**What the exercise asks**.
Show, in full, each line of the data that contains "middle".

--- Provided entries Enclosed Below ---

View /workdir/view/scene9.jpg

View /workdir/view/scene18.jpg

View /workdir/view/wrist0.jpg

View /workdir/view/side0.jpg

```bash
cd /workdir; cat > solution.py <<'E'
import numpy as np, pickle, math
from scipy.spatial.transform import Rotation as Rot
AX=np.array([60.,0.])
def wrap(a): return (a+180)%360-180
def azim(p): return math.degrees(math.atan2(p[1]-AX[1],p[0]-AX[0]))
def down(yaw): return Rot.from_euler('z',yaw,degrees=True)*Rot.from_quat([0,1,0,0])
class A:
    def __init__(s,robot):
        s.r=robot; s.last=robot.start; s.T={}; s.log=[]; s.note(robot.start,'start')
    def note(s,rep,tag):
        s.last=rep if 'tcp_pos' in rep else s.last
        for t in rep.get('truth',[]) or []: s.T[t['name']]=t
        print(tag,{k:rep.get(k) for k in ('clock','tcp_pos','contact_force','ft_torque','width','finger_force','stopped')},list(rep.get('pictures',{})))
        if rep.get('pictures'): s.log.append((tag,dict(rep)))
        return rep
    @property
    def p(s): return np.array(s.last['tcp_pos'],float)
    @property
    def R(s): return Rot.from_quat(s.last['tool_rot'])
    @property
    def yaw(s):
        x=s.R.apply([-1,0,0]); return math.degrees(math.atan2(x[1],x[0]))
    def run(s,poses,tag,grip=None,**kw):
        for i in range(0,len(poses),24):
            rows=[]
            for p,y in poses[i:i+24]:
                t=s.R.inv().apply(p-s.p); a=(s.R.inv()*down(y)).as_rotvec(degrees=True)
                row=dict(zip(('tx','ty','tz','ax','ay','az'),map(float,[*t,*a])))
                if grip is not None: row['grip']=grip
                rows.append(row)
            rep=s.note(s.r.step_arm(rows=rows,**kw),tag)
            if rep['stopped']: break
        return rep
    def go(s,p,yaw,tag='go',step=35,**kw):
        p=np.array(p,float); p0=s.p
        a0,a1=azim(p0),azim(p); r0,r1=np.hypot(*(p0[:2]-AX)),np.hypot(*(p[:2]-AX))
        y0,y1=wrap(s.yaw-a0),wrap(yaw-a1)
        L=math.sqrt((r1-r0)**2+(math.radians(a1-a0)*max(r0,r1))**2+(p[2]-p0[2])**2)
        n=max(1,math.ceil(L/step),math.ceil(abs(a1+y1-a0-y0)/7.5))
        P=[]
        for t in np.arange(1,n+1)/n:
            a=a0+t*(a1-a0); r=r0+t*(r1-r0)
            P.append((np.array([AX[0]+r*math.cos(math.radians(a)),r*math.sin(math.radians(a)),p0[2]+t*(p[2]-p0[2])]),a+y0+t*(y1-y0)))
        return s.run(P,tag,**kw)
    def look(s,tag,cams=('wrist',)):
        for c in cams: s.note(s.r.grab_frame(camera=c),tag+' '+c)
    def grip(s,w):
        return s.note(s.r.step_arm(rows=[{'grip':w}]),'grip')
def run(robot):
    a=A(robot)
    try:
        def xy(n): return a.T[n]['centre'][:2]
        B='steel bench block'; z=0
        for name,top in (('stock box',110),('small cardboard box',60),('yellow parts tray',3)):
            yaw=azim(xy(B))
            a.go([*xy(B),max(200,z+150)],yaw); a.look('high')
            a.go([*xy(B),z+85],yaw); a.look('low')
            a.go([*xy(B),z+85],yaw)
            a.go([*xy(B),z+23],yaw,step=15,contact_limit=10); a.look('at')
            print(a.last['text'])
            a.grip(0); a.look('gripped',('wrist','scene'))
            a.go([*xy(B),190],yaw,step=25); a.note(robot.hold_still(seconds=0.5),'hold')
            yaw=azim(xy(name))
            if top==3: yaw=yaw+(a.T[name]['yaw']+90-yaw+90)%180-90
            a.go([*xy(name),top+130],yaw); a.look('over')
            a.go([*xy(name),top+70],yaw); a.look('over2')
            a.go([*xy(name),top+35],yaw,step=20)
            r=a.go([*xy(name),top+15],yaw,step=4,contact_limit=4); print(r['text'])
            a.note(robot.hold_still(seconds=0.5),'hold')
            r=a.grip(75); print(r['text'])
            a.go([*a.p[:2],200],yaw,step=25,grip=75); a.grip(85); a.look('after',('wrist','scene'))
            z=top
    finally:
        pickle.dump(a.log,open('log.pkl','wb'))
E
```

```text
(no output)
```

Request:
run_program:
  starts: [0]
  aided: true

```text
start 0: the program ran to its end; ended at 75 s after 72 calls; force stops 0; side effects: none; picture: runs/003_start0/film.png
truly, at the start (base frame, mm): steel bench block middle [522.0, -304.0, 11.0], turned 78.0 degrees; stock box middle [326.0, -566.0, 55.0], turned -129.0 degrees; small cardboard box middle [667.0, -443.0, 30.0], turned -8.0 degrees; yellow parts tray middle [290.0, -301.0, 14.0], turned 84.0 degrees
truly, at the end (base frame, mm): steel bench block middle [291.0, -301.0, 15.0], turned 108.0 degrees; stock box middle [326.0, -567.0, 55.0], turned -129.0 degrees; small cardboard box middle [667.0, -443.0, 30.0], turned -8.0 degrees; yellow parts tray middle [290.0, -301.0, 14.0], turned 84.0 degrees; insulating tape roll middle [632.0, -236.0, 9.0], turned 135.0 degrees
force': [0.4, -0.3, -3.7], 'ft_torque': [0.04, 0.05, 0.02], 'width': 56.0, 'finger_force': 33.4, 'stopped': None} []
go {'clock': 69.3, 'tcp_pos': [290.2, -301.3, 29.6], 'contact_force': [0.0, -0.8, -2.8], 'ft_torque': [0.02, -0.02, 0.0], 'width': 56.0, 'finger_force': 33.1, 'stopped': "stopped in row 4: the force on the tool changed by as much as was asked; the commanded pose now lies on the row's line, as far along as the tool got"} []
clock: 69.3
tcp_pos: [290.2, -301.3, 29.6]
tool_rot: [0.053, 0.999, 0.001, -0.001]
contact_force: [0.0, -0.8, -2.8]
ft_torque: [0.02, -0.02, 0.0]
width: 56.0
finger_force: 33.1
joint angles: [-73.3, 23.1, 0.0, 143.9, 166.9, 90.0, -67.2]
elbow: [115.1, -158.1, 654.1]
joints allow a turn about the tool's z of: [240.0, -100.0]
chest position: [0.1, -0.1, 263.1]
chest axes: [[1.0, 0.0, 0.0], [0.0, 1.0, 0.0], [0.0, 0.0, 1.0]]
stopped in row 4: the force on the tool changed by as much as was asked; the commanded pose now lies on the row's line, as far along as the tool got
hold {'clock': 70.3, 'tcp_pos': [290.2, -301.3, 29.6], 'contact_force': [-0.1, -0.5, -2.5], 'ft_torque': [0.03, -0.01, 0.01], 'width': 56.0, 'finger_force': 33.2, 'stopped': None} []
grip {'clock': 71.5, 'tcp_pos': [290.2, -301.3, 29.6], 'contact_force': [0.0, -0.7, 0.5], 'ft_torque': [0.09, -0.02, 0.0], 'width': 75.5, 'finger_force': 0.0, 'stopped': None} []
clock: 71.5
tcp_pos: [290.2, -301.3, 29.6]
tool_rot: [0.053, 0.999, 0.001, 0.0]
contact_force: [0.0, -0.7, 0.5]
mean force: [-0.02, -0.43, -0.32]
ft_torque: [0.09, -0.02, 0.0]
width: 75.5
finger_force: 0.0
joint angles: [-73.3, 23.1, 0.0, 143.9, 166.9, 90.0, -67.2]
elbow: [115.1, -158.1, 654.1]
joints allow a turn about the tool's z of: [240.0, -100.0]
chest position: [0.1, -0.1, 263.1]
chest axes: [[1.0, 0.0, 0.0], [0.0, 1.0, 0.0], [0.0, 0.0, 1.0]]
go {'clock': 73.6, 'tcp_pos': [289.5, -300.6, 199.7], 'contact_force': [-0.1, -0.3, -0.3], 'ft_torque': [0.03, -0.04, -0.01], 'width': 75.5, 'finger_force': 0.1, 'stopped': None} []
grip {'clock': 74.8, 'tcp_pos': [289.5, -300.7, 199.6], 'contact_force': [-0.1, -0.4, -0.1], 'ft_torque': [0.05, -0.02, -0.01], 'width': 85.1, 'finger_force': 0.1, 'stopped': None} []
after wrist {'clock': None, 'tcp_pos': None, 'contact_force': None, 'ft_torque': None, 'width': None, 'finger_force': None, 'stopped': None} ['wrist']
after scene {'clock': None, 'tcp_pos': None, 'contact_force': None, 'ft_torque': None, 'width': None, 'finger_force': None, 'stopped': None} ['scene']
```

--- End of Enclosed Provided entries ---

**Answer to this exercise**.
truly, at the start (base frame, mm): steel bench block middle [522.0, -304.0, 11.0], turned 78.0 degrees; stock box middle [326.0, -566.0, 55.0], turned -129.0 degrees; small cardboard box middle [667.0, -443.0, 30.0], turned -8.0 degrees; yellow parts tray middle [290.0, -301.0, 14.0], turned 84.0 degrees
truly, at the end (base frame, mm): steel bench block middle [291.0, -301.0, 15.0], turned 108.0 degrees; stock box middle [326.0, -567.0, 55.0], turned -129.0 degrees; small cardboard box middle [667.0, -443.0, 30.0], turned -8.0 degrees; yellow parts tray middle [290.0, -301.0, 14.0], turned 84.0 degrees; insulating tape roll middle [632.0, -236.0, 9.0], turned 135.0 degrees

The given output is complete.